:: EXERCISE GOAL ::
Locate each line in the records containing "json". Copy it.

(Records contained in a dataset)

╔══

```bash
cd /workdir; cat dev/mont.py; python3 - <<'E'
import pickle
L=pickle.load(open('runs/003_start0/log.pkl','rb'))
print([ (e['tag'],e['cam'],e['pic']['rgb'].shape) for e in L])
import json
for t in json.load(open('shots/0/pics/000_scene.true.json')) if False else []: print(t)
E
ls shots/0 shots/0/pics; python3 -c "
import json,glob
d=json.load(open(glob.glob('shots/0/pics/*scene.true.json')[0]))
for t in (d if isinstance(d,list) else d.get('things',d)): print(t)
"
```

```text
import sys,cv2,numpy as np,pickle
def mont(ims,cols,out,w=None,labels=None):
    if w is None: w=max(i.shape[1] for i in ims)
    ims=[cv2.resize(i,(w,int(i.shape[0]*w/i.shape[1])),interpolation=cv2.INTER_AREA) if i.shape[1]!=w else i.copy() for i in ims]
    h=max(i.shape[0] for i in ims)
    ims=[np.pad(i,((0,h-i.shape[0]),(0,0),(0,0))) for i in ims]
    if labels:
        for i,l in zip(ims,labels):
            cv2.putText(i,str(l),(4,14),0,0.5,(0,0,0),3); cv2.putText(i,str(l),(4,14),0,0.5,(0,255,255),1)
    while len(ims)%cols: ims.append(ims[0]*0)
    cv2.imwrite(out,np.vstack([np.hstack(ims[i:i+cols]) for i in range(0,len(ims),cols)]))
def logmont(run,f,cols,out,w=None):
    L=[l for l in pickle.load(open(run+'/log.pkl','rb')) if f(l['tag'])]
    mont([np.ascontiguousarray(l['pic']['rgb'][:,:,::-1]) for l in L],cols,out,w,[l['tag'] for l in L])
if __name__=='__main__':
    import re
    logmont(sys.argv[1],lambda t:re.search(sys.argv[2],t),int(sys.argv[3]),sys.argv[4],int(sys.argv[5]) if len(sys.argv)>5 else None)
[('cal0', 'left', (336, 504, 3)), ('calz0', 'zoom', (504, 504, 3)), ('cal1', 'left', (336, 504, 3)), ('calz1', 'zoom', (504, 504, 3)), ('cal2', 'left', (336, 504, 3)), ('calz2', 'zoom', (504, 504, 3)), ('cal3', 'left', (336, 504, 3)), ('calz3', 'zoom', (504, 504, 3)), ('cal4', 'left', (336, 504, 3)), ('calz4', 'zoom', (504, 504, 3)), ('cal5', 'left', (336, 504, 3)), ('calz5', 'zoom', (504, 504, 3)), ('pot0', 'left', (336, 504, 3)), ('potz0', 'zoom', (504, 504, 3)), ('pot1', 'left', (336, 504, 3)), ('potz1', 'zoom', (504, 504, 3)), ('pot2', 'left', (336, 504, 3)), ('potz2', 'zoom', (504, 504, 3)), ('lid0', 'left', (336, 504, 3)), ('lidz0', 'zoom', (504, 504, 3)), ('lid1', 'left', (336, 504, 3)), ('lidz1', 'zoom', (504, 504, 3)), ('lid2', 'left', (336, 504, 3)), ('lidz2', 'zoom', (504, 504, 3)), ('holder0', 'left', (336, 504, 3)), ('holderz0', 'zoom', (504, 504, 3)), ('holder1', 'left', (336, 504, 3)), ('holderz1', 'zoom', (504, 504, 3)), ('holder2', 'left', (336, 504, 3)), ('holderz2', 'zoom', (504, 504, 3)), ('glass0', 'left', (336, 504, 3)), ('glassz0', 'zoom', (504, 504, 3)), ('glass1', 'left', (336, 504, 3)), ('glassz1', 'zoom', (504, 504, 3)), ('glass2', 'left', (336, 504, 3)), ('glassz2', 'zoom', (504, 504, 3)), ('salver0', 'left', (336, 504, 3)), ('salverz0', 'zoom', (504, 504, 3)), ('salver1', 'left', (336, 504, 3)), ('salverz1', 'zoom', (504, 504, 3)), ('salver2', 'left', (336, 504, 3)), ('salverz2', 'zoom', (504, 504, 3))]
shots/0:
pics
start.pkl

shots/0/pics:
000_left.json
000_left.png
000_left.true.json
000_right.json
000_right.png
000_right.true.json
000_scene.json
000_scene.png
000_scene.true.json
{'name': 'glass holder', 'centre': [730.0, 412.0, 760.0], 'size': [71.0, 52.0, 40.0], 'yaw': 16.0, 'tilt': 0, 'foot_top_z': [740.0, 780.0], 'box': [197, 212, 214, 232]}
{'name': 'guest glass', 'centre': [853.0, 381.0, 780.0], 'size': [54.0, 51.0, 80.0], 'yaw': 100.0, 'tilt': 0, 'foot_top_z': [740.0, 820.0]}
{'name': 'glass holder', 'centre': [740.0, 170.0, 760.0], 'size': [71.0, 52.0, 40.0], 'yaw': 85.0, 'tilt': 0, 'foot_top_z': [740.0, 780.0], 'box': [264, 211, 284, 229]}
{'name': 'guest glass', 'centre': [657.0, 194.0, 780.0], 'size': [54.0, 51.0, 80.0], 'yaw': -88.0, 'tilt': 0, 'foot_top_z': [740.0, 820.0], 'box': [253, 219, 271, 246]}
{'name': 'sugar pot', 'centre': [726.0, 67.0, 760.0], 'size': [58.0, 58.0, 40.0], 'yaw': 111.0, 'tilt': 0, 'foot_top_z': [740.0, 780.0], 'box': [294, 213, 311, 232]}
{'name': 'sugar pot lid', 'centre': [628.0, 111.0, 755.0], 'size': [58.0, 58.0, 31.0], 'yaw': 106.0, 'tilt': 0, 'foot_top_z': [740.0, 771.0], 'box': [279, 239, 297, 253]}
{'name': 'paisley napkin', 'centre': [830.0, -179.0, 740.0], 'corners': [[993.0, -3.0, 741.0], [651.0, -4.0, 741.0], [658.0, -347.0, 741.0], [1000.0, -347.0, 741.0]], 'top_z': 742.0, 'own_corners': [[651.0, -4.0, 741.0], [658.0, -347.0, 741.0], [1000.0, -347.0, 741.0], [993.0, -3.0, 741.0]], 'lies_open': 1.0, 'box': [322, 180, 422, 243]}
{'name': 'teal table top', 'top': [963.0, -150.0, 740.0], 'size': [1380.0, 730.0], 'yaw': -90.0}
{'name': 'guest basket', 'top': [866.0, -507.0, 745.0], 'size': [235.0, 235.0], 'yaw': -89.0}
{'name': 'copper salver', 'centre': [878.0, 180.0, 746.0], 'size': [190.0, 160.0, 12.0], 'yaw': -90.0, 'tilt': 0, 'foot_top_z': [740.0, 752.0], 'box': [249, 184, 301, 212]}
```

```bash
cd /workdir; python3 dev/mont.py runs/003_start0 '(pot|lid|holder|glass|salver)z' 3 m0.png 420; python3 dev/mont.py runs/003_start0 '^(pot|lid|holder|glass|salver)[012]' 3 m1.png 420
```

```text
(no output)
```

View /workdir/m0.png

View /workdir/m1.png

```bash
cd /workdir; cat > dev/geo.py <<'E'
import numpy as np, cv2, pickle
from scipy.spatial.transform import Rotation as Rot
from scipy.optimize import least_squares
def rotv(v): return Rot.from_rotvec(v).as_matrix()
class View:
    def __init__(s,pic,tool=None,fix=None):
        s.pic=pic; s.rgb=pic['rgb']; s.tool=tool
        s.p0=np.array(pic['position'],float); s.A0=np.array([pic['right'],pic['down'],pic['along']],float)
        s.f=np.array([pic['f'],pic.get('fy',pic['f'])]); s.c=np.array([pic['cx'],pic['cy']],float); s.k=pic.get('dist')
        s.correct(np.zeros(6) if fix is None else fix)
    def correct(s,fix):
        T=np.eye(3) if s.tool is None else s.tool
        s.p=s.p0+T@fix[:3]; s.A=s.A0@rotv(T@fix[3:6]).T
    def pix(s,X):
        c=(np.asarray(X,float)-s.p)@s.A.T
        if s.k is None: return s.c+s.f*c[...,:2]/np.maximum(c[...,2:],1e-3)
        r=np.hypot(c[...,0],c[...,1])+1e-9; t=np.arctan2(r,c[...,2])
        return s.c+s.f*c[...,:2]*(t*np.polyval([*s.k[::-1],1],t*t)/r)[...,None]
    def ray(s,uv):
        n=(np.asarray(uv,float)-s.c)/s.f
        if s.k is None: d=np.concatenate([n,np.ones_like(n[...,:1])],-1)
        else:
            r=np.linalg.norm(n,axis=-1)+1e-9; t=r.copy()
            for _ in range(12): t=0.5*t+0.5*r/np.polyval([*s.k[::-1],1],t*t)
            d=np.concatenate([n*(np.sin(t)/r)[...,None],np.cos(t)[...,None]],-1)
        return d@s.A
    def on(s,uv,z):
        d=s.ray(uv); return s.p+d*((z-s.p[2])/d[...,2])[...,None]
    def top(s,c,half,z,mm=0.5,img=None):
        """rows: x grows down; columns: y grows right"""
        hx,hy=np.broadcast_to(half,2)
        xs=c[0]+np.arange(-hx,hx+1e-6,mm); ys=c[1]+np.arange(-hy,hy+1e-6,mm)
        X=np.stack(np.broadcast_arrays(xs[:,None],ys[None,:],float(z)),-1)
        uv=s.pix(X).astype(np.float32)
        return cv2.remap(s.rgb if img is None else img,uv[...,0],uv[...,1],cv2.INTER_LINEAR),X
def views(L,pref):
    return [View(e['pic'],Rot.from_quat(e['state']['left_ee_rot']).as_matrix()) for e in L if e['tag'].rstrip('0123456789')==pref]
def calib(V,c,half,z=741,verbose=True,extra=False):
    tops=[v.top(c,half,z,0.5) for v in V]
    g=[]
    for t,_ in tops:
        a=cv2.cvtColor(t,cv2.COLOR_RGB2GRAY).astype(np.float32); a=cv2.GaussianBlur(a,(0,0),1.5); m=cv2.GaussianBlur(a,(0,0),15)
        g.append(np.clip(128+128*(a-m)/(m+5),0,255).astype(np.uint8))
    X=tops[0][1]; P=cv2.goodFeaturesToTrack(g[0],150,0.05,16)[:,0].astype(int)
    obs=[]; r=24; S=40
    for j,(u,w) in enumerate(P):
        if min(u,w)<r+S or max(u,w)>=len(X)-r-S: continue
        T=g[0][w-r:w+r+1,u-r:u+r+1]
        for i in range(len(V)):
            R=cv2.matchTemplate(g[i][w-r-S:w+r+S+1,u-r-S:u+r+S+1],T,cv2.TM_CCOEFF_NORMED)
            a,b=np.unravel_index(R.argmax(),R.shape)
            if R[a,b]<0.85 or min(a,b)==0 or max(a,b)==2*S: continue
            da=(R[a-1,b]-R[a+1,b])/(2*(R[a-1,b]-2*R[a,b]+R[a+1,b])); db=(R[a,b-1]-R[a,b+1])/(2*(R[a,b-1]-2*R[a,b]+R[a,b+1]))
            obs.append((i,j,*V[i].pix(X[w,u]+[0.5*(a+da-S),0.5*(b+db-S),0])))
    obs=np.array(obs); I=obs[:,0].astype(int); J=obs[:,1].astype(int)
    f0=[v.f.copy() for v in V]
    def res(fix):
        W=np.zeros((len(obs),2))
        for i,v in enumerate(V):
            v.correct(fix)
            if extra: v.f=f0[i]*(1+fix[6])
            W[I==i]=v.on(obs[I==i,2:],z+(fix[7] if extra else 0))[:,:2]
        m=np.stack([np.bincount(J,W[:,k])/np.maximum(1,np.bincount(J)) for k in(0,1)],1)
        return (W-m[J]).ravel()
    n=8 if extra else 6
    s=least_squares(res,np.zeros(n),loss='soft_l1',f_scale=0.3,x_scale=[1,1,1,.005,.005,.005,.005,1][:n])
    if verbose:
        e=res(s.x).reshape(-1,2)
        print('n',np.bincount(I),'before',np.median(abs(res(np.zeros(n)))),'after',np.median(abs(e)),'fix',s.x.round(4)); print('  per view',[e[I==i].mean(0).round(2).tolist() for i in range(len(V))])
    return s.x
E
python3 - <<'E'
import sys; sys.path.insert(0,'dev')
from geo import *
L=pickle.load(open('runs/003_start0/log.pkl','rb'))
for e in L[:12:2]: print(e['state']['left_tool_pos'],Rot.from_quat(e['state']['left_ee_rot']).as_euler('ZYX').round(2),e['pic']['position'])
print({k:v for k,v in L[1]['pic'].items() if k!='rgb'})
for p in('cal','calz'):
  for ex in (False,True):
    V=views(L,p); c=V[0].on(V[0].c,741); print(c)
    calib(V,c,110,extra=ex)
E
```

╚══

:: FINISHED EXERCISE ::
import json
for t in json.load(open('shots/0/pics/000_scene.true.json')) if False else []: print(t)
import json,glob
d=json.load(open(glob.glob('shots/0/pics/*scene.true.json')[0]))
000_left.json
000_left.true.json
000_right.json
000_right.true.json
000_scene.json
000_scene.true.json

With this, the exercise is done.